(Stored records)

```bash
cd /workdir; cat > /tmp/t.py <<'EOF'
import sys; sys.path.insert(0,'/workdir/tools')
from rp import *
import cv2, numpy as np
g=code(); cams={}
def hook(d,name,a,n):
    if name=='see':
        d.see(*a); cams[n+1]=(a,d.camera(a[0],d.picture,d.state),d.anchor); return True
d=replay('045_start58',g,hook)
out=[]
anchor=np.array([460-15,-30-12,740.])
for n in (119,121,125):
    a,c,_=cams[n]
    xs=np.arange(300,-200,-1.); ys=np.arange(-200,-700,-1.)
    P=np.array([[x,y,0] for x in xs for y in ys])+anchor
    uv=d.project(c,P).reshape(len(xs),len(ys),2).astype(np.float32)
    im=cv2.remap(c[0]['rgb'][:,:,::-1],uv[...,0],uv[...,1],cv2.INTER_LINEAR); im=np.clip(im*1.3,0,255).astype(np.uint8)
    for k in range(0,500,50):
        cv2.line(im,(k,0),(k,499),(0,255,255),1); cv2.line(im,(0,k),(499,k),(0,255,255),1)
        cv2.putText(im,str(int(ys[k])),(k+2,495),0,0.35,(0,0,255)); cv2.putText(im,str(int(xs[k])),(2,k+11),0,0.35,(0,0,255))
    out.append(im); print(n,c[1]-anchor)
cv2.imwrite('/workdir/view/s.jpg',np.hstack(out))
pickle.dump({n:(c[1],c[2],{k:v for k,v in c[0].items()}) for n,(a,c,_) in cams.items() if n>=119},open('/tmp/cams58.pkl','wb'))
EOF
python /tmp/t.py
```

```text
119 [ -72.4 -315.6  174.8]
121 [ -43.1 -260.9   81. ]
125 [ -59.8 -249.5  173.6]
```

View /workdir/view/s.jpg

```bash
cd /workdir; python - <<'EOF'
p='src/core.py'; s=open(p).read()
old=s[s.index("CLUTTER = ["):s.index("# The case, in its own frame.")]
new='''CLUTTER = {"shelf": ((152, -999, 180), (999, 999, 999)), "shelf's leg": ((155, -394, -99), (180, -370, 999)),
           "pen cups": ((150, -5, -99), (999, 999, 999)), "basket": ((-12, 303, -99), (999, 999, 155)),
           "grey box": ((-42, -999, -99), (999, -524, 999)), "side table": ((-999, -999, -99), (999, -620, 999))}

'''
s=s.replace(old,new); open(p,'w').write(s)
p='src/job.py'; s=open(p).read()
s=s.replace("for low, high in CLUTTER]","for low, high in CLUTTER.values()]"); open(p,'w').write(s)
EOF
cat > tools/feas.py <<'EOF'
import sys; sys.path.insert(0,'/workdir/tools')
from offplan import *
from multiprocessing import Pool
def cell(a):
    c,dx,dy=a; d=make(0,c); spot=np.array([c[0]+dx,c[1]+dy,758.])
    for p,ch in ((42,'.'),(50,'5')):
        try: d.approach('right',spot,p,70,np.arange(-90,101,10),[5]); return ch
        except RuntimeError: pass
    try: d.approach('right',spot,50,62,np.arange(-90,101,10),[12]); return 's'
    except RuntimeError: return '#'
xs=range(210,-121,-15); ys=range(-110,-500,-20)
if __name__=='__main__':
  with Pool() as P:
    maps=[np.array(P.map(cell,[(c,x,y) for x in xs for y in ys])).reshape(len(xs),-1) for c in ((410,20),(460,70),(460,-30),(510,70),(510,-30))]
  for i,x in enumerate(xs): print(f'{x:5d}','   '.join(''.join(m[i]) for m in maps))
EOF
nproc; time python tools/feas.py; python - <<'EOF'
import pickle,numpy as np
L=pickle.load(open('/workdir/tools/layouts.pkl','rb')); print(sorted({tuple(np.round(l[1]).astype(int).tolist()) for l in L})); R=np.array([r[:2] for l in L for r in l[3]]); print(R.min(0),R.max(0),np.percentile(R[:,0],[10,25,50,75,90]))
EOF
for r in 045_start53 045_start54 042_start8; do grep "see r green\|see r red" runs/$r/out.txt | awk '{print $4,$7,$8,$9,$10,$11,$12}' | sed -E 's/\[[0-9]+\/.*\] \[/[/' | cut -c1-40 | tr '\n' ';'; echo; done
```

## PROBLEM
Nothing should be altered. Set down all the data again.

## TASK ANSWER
```bash
cd /workdir; cat > /tmp/t.py <<'EOF'
import sys; sys.path.insert(0,'/workdir/tools')
from rp import *
import cv2, numpy as np
g=code(); cams={}
def hook(d,name,a,n):
    if name=='see':
        d.see(*a); cams[n+1]=(a,d.camera(a[0],d.picture,d.state),d.anchor); return True
d=replay('045_start58',g,hook)
out=[]
anchor=np.array([460-15,-30-12,740.])
for n in (119,121,125):
    a,c,_=cams[n]
    xs=np.arange(300,-200,-1.); ys=np.arange(-200,-700,-1.)
    P=np.array([[x,y,0] for x in xs for y in ys])+anchor
    uv=d.project(c,P).reshape(len(xs),len(ys),2).astype(np.float32)
    im=cv2.remap(c[0]['rgb'][:,:,::-1],uv[...,0],uv[...,1],cv2.INTER_LINEAR); im=np.clip(im*1.3,0,255).astype(np.uint8)
    for k in range(0,500,50):
        cv2.line(im,(k,0),(k,499),(0,255,255),1); cv2.line(im,(0,k),(499,k),(0,255,255),1)
        cv2.putText(im,str(int(ys[k])),(k+2,495),0,0.35,(0,0,255)); cv2.putText(im,str(int(xs[k])),(2,k+11),0,0.35,(0,0,255))
    out.append(im); print(n,c[1]-anchor)
cv2.imwrite('/workdir/view/s.jpg',np.hstack(out))
pickle.dump({n:(c[1],c[2],{k:v for k,v in c[0].items()}) for n,(a,c,_) in cams.items() if n>=119},open('/tmp/cams58.pkl','wb'))
EOF
python /tmp/t.py
```

```text
119 [ -72.4 -315.6  174.8]
121 [ -43.1 -260.9   81. ]
125 [ -59.8 -249.5  173.6]
```

View /workdir/view/s.jpg

```bash
cd /workdir; python - <<'EOF'
p='src/core.py'; s=open(p).read()
old=s[s.index("CLUTTER = ["):s.index("# The case, in its own frame.")]
new='''CLUTTER = {"shelf": ((152, -999, 180), (999, 999, 999)), "shelf's leg": ((155, -394, -99), (180, -370, 999)),
           "pen cups": ((150, -5, -99), (999, 999, 999)), "basket": ((-12, 303, -99), (999, 999, 155)),
           "grey box": ((-42, -999, -99), (999, -524, 999)), "side table": ((-999, -999, -99), (999, -620, 999))}

'''
s=s.replace(old,new); open(p,'w').write(s)
p='src/job.py'; s=open(p).read()
s=s.replace("for low, high in CLUTTER]","for low, high in CLUTTER.values()]"); open(p,'w').write(s)
EOF
cat > tools/feas.py <<'EOF'
import sys; sys.path.insert(0,'/workdir/tools')
from offplan import *
from multiprocessing import Pool
def cell(a):
    c,dx,dy=a; d=make(0,c); spot=np.array([c[0]+dx,c[1]+dy,758.])
    for p,ch in ((42,'.'),(50,'5')):
        try: d.approach('right',spot,p,70,np.arange(-90,101,10),[5]); return ch
        except RuntimeError: pass
    try: d.approach('right',spot,50,62,np.arange(-90,101,10),[12]); return 's'
    except RuntimeError: return '#'
xs=range(210,-121,-15); ys=range(-110,-500,-20)
if __name__=='__main__':
  with Pool() as P:
    maps=[np.array(P.map(cell,[(c,x,y) for x in xs for y in ys])).reshape(len(xs),-1) for c in ((410,20),(460,70),(460,-30),(510,70),(510,-30))]
  for i,x in enumerate(xs): print(f'{x:5d}','   '.join(''.join(m[i]) for m in maps))
EOF
nproc; time python tools/feas.py; python - <<'EOF'
import pickle,numpy as np
L=pickle.load(open('/workdir/tools/layouts.pkl','rb')); print(sorted({tuple(np.round(l[1]).astype(int).tolist()) for l in L})); R=np.array([r[:2] for l in L for r in l[3]]); print(R.min(0),R.max(0),np.percentile(R[:,0],[10,25,50,75,90]))
EOF
for r in 045_start53 045_start54 042_start8; do grep "see r green\|see r red" runs/$r/out.txt | awk '{print $4,$7,$8,$9,$10,$11,$12}' | sed -E 's/\[[0-9]+\/.*\] \[/[/' | cut -c1-40 | tr '\n' ';'; echo; done
```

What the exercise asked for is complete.